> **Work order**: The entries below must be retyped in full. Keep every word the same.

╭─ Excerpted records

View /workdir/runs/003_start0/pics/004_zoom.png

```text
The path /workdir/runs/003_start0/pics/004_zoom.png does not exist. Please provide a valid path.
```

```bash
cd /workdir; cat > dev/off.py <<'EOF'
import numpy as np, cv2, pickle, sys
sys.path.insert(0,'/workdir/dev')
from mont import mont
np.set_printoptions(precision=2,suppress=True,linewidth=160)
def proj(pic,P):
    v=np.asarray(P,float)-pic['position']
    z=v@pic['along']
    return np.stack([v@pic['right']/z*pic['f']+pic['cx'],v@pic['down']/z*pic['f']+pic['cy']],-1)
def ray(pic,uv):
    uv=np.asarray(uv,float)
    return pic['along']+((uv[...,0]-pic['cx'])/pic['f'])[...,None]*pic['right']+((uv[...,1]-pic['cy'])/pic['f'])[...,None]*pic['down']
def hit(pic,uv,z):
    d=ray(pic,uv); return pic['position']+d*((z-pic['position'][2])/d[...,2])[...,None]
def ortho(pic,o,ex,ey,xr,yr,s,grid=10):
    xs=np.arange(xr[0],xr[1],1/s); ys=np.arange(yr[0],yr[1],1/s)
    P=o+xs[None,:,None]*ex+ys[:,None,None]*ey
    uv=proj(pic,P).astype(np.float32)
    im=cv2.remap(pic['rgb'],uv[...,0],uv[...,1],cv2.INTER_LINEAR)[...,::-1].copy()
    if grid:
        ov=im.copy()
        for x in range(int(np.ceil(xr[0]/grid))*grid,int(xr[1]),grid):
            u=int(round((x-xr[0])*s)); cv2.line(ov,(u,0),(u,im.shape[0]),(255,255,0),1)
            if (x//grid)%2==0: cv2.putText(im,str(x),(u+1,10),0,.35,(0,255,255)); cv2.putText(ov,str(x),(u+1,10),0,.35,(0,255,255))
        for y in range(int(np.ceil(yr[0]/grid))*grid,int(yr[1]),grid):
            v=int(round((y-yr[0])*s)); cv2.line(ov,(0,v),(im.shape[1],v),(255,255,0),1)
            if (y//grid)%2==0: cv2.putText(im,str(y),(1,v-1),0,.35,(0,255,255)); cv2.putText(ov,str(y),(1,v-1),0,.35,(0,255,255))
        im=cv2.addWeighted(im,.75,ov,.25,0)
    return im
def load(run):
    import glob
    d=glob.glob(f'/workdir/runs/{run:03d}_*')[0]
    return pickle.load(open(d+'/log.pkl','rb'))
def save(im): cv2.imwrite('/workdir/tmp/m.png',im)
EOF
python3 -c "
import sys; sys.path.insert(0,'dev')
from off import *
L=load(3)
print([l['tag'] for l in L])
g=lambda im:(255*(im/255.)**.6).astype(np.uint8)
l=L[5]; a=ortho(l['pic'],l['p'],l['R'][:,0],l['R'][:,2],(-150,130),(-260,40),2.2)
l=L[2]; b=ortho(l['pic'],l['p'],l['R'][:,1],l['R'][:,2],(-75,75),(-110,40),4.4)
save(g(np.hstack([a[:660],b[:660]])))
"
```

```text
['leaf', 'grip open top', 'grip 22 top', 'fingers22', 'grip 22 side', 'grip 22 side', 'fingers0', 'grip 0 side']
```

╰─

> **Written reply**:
View /workdir/runs/003_start0/pics/004_zoom.png

```text
The path /workdir/runs/003_start0/pics/004_zoom.png does not exist. Please provide a valid path.
```

```bash
cd /workdir; cat > dev/off.py <<'EOF'
import numpy as np, cv2, pickle, sys
sys.path.insert(0,'/workdir/dev')
from mont import mont
np.set_printoptions(precision=2,suppress=True,linewidth=160)
def proj(pic,P):
    v=np.asarray(P,float)-pic['position']
    z=v@pic['along']
    return np.stack([v@pic['right']/z*pic['f']+pic['cx'],v@pic['down']/z*pic['f']+pic['cy']],-1)
def ray(pic,uv):
    uv=np.asarray(uv,float)
    return pic['along']+((uv[...,0]-pic['cx'])/pic['f'])[...,None]*pic['right']+((uv[...,1]-pic['cy'])/pic['f'])[...,None]*pic['down']
def hit(pic,uv,z):
    d=ray(pic,uv); return pic['position']+d*((z-pic['position'][2])/d[...,2])[...,None]
def ortho(pic,o,ex,ey,xr,yr,s,grid=10):
    xs=np.arange(xr[0],xr[1],1/s); ys=np.arange(yr[0],yr[1],1/s)
    P=o+xs[None,:,None]*ex+ys[:,None,None]*ey
    uv=proj(pic,P).astype(np.float32)
    im=cv2.remap(pic['rgb'],uv[...,0],uv[...,1],cv2.INTER_LINEAR)[...,::-1].copy()
    if grid:
        ov=im.copy()
        for x in range(int(np.ceil(xr[0]/grid))*grid,int(xr[1]),grid):
            u=int(round((x-xr[0])*s)); cv2.line(ov,(u,0),(u,im.shape[0]),(255,255,0),1)
            if (x//grid)%2==0: cv2.putText(im,str(x),(u+1,10),0,.35,(0,255,255)); cv2.putText(ov,str(x),(u+1,10),0,.35,(0,255,255))
        for y in range(int(np.ceil(yr[0]/grid))*grid,int(yr[1]),grid):
            v=int(round((y-yr[0])*s)); cv2.line(ov,(0,v),(im.shape[1],v),(255,255,0),1)
            if (y//grid)%2==0: cv2.putText(im,str(y),(1,v-1),0,.35,(0,255,255)); cv2.putText(ov,str(y),(1,v-1),0,.35,(0,255,255))
        im=cv2.addWeighted(im,.75,ov,.25,0)
    return im
def load(run):
    import glob
    d=glob.glob(f'/workdir/runs/{run:03d}_*')[0]
    return pickle.load(open(d+'/log.pkl','rb'))
def save(im): cv2.imwrite('/workdir/tmp/m.png',im)
EOF
python3 -c "
import sys; sys.path.insert(0,'dev')
from off import *
L=load(3)
print([l['tag'] for l in L])
g=lambda im:(255*(im/255.)**.6).astype(np.uint8)
l=L[5]; a=ortho(l['pic'],l['p'],l['R'][:,0],l['R'][:,2],(-150,130),(-260,40),2.2)
l=L[2]; b=ortho(l['pic'],l['p'],l['R'][:,1],l['R'][:,2],(-75,75),(-110,40),4.4)
save(g(np.hstack([a[:660],b[:660]])))
"
```

```text
['leaf', 'grip open top', 'grip 22 top', 'fingers22', 'grip 22 side', 'grip 22 side', 'fingers0', 'grip 0 side']
```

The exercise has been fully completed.